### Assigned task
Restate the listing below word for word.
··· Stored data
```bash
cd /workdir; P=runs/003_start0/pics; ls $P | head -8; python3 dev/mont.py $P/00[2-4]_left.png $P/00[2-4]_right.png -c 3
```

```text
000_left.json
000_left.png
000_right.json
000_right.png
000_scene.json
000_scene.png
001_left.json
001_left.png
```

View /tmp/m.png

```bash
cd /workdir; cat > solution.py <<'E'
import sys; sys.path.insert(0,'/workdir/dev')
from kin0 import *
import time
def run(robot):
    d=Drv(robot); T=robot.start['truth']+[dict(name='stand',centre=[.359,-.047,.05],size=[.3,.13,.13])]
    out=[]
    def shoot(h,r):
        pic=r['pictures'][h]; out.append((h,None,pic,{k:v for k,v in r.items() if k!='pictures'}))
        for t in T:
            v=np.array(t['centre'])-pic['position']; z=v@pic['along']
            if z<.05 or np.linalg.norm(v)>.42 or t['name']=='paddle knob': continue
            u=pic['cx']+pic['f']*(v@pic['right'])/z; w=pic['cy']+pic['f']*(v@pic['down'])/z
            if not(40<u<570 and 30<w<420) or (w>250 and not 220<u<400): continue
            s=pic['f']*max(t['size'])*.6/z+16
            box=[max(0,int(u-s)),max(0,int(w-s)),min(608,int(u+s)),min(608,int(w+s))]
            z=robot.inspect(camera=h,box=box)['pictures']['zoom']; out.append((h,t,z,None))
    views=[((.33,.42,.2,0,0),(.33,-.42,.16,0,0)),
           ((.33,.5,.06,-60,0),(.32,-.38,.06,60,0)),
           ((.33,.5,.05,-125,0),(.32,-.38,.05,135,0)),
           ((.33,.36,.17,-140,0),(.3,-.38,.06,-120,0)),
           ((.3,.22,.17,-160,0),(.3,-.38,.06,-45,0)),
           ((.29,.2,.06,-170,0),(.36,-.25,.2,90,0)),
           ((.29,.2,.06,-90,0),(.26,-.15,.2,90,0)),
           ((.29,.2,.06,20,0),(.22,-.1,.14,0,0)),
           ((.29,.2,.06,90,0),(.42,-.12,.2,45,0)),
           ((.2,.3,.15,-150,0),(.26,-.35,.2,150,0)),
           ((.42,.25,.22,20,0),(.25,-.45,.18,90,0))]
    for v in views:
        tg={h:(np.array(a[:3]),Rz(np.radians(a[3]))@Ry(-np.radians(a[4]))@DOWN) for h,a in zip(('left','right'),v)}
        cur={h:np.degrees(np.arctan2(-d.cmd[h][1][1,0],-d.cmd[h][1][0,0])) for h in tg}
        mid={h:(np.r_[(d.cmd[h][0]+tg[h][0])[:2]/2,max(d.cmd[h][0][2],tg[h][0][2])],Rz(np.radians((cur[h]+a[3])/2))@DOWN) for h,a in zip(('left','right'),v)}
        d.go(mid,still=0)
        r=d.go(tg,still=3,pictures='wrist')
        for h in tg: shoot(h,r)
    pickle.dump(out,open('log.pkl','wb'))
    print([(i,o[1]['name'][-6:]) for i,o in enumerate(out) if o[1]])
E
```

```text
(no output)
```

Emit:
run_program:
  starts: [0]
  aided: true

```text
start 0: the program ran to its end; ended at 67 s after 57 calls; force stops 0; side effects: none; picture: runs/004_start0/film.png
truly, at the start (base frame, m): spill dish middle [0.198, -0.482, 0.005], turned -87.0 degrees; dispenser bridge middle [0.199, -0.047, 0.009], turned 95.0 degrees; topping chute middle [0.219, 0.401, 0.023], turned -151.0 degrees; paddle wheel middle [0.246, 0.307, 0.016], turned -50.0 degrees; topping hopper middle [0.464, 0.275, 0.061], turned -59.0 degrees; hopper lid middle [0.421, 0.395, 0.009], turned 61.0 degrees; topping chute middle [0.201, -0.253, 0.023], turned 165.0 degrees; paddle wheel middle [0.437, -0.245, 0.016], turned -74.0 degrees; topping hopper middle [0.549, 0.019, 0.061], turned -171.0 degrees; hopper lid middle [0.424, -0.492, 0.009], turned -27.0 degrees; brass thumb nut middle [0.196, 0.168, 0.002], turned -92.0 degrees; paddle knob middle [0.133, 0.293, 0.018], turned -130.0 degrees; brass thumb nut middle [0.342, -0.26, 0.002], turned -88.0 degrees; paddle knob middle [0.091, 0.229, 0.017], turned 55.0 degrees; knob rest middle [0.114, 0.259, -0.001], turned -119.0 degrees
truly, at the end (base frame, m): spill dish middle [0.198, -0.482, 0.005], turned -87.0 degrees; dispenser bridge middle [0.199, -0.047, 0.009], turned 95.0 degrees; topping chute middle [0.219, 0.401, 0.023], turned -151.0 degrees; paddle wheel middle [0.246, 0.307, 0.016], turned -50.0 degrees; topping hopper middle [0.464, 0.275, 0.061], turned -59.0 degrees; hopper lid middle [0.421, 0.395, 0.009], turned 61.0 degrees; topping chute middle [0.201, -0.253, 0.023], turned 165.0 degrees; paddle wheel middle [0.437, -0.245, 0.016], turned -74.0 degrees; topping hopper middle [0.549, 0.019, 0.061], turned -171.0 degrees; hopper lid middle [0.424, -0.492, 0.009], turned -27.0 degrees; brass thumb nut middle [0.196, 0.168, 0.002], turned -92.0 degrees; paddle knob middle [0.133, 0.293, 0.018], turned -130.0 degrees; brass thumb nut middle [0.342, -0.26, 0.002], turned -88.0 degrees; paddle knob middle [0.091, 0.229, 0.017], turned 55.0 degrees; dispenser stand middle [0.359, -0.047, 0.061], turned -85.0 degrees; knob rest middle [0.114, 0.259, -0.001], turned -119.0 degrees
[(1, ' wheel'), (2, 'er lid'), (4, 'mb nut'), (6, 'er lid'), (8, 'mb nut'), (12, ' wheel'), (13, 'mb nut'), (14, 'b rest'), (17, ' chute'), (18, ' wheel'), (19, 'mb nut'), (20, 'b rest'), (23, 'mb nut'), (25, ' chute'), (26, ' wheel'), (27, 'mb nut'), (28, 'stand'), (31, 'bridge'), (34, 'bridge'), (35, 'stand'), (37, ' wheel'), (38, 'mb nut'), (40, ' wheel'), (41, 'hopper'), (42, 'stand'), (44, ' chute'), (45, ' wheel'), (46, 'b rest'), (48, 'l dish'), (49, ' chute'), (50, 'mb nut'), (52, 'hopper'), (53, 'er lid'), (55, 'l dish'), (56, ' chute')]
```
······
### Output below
```bash
cd /workdir; P=runs/003_start0/pics; ls $P | head -8; python3 dev/mont.py $P/00[2-4]_left.png $P/00[2-4]_right.png -c 3
```

```text
000_left.json
000_left.png
000_right.json
000_right.png
000_scene.json
000_scene.png
001_left.json
001_left.png
```

View /tmp/m.png

```bash
cd /workdir; cat > solution.py <<'E'
import sys; sys.path.insert(0,'/workdir/dev')
from kin0 import *
import time
def run(robot):
    d=Drv(robot); T=robot.start['truth']+[dict(name='stand',centre=[.359,-.047,.05],size=[.3,.13,.13])]
    out=[]
    def shoot(h,r):
        pic=r['pictures'][h]; out.append((h,None,pic,{k:v for k,v in r.items() if k!='pictures'}))
        for t in T:
            v=np.array(t['centre'])-pic['position']; z=v@pic['along']
            if z<.05 or np.linalg.norm(v)>.42 or t['name']=='paddle knob': continue
            u=pic['cx']+pic['f']*(v@pic['right'])/z; w=pic['cy']+pic['f']*(v@pic['down'])/z
            if not(40<u<570 and 30<w<420) or (w>250 and not 220<u<400): continue
            s=pic['f']*max(t['size'])*.6/z+16
            box=[max(0,int(u-s)),max(0,int(w-s)),min(608,int(u+s)),min(608,int(w+s))]
            z=robot.inspect(camera=h,box=box)['pictures']['zoom']; out.append((h,t,z,None))
    views=[((.33,.42,.2,0,0),(.33,-.42,.16,0,0)),
           ((.33,.5,.06,-60,0),(.32,-.38,.06,60,0)),
           ((.33,.5,.05,-125,0),(.32,-.38,.05,135,0)),
           ((.33,.36,.17,-140,0),(.3,-.38,.06,-120,0)),
           ((.3,.22,.17,-160,0),(.3,-.38,.06,-45,0)),
           ((.29,.2,.06,-170,0),(.36,-.25,.2,90,0)),
           ((.29,.2,.06,-90,0),(.26,-.15,.2,90,0)),
           ((.29,.2,.06,20,0),(.22,-.1,.14,0,0)),
           ((.29,.2,.06,90,0),(.42,-.12,.2,45,0)),
           ((.2,.3,.15,-150,0),(.26,-.35,.2,150,0)),
           ((.42,.25,.22,20,0),(.25,-.45,.18,90,0))]
    for v in views:
        tg={h:(np.array(a[:3]),Rz(np.radians(a[3]))@Ry(-np.radians(a[4]))@DOWN) for h,a in zip(('left','right'),v)}
        cur={h:np.degrees(np.arctan2(-d.cmd[h][1][1,0],-d.cmd[h][1][0,0])) for h in tg}
        mid={h:(np.r_[(d.cmd[h][0]+tg[h][0])[:2]/2,max(d.cmd[h][0][2],tg[h][0][2])],Rz(np.radians((cur[h]+a[3])/2))@DOWN) for h,a in zip(('left','right'),v)}
        d.go(mid,still=0)
        r=d.go(tg,still=3,pictures='wrist')
        for h in tg: shoot(h,r)
    pickle.dump(out,open('log.pkl','wb'))
    print([(i,o[1]['name'][-6:]) for i,o in enumerate(out) if o[1]])
E
```

```text
(no output)
```

Emit:
run_program:
  starts: [0]
  aided: true

```text
start 0: the program ran to its end; ended at 67 s after 57 calls; force stops 0; side effects: none; picture: runs/004_start0/film.png
truly, at the start (base frame, m): spill dish middle [0.198, -0.482, 0.005], turned -87.0 degrees; dispenser bridge middle [0.199, -0.047, 0.009], turned 95.0 degrees; topping chute middle [0.219, 0.401, 0.023], turned -151.0 degrees; paddle wheel middle [0.246, 0.307, 0.016], turned -50.0 degrees; topping hopper middle [0.464, 0.275, 0.061], turned -59.0 degrees; hopper lid middle [0.421, 0.395, 0.009], turned 61.0 degrees; topping chute middle [0.201, -0.253, 0.023], turned 165.0 degrees; paddle wheel middle [0.437, -0.245, 0.016], turned -74.0 degrees; topping hopper middle [0.549, 0.019, 0.061], turned -171.0 degrees; hopper lid middle [0.424, -0.492, 0.009], turned -27.0 degrees; brass thumb nut middle [0.196, 0.168, 0.002], turned -92.0 degrees; paddle knob middle [0.133, 0.293, 0.018], turned -130.0 degrees; brass thumb nut middle [0.342, -0.26, 0.002], turned -88.0 degrees; paddle knob middle [0.091, 0.229, 0.017], turned 55.0 degrees; knob rest middle [0.114, 0.259, -0.001], turned -119.0 degrees
truly, at the end (base frame, m): spill dish middle [0.198, -0.482, 0.005], turned -87.0 degrees; dispenser bridge middle [0.199, -0.047, 0.009], turned 95.0 degrees; topping chute middle [0.219, 0.401, 0.023], turned -151.0 degrees; paddle wheel middle [0.246, 0.307, 0.016], turned -50.0 degrees; topping hopper middle [0.464, 0.275, 0.061], turned -59.0 degrees; hopper lid middle [0.421, 0.395, 0.009], turned 61.0 degrees; topping chute middle [0.201, -0.253, 0.023], turned 165.0 degrees; paddle wheel middle [0.437, -0.245, 0.016], turned -74.0 degrees; topping hopper middle [0.549, 0.019, 0.061], turned -171.0 degrees; hopper lid middle [0.424, -0.492, 0.009], turned -27.0 degrees; brass thumb nut middle [0.196, 0.168, 0.002], turned -92.0 degrees; paddle knob middle [0.133, 0.293, 0.018], turned -130.0 degrees; brass thumb nut middle [0.342, -0.26, 0.002], turned -88.0 degrees; paddle knob middle [0.091, 0.229, 0.017], turned 55.0 degrees; dispenser stand middle [0.359, -0.047, 0.061], turned -85.0 degrees; knob rest middle [0.114, 0.259, -0.001], turned -119.0 degrees
[(1, ' wheel'), (2, 'er lid'), (4, 'mb nut'), (6, 'er lid'), (8, 'mb nut'), (12, ' wheel'), (13, 'mb nut'), (14, 'b rest'), (17, ' chute'), (18, ' wheel'), (19, 'mb nut'), (20, 'b rest'), (23, 'mb nut'), (25, ' chute'), (26, ' wheel'), (27, 'mb nut'), (28, 'stand'), (31, 'bridge'), (34, 'bridge'), (35, 'stand'), (37, ' wheel'), (38, 'mb nut'), (40, ' wheel'), (41, 'hopper'), (42, 'stand'), (44, ' chute'), (45, ' wheel'), (46, 'b rest'), (48, 'l dish'), (49, ' chute'), (50, 'mb nut'), (52, 'hopper'), (53, 'er lid'), (55, 'l dish'), (56, ' chute')]
```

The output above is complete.